How you do this with your child is your decision. Every parent will monitor their teen in a different way, with most ending up monitoring each of their children slightly differently. Simply asking a child where they’re going and who they’ll be with may not actually result in a truthful response and, as such, parents are encouraged to do more than just access information from their child. But only you can work out how you do this within your family and you have to ‘own’ whatever decision you make. Don’t try to ‘blame’ others for your parenting decisions. No one should be making you do something you don’t want to do as far as your child is concerned. If you believe you have to ‘up’ the monitoring of your teen (for whatever reason), then own that and let them know that it’s what you want to do – don’t blame me, the school or anybody else. Your kids, your decisions!

The adolescent years are a difficult time for both the young person and their parents. It’s a time when the child-parent relationship will change and that can be frightening, particularly for parents.  Even though they’re often told that their teens do not value them or their opinions and that they can do little to influence their behaviour, research continues to highlight the importance of ongoing parenting during adolescence. What ‘ongoing parenting’ means for your family, however, is for you to decide.

As Cherie and her partner discovered, there’s so much information out there around effective parenting and what to do and not to do.

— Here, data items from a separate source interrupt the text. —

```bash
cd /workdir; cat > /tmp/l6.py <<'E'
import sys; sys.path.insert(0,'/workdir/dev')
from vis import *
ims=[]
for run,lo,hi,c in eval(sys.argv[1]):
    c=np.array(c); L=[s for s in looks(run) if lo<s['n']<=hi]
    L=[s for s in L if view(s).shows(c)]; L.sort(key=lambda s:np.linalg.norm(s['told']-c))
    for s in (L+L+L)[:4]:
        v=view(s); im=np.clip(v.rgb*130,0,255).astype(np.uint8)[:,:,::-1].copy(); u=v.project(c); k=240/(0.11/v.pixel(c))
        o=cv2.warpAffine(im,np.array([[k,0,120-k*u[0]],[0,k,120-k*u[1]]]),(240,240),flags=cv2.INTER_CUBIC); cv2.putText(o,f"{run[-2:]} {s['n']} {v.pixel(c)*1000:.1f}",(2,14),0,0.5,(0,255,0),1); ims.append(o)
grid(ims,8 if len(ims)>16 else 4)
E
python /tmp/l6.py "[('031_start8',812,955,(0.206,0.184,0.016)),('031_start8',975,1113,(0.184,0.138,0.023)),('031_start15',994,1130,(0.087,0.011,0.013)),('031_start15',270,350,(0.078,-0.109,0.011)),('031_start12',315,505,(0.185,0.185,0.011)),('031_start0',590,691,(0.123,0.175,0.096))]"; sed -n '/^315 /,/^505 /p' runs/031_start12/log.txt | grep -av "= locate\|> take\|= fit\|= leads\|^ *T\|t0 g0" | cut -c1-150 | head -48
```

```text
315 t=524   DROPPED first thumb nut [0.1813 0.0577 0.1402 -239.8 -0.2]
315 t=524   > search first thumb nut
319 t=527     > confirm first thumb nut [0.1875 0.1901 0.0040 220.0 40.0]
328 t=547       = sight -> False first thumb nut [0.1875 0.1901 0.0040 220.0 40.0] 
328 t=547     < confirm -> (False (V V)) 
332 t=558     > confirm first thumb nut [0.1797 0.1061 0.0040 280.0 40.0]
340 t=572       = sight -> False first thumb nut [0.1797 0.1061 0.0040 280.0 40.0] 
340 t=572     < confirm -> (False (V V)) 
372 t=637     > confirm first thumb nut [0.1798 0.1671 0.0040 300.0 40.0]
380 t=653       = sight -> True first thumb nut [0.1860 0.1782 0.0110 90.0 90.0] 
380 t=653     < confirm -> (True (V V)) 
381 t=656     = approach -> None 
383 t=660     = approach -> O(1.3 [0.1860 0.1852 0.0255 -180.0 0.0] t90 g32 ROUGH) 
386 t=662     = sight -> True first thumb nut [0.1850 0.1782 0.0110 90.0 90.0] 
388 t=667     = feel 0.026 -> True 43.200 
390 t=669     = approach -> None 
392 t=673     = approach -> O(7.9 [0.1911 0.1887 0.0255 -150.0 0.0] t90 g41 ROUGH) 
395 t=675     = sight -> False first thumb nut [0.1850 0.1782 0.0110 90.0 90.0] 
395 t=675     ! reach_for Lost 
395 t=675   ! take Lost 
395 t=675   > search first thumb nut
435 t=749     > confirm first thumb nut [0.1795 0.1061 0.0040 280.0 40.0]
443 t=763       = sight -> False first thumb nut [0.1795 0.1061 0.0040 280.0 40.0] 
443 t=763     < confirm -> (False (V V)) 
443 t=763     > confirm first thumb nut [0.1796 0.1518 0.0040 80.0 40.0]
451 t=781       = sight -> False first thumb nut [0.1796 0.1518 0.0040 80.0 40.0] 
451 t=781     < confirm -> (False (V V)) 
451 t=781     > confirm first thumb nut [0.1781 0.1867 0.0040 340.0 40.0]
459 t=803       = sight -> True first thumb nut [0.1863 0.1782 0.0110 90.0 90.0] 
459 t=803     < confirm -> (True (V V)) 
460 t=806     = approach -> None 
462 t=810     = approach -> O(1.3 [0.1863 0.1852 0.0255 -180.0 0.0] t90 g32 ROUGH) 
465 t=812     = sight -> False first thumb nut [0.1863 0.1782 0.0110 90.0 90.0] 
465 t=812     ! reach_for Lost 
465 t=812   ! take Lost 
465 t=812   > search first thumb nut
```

If you tried to follow every bit of advice you were given or read you’d be driven insane. You can only do the best you can do at any point in time. Sadly, regardless of your best efforts, I can almost guarantee that if you do attempt to monitor your teen effectively they’re going to ‘hate’ you, at least for a little while. Nevertheless, doing your best to know where they are, who they’re with and when they’ll be home is one of the best ways to keep them protected through the teen years. Sometimes this’ll work out wonderfully, while at other times you’ll feel like a terrible failure – that’s parenting for you. I guarantee, however, that if you do the best you can do in this area, based on good quality information, but at the same time, be true to yourself and your values, they’ll come back to you in their 20s and thank you for it.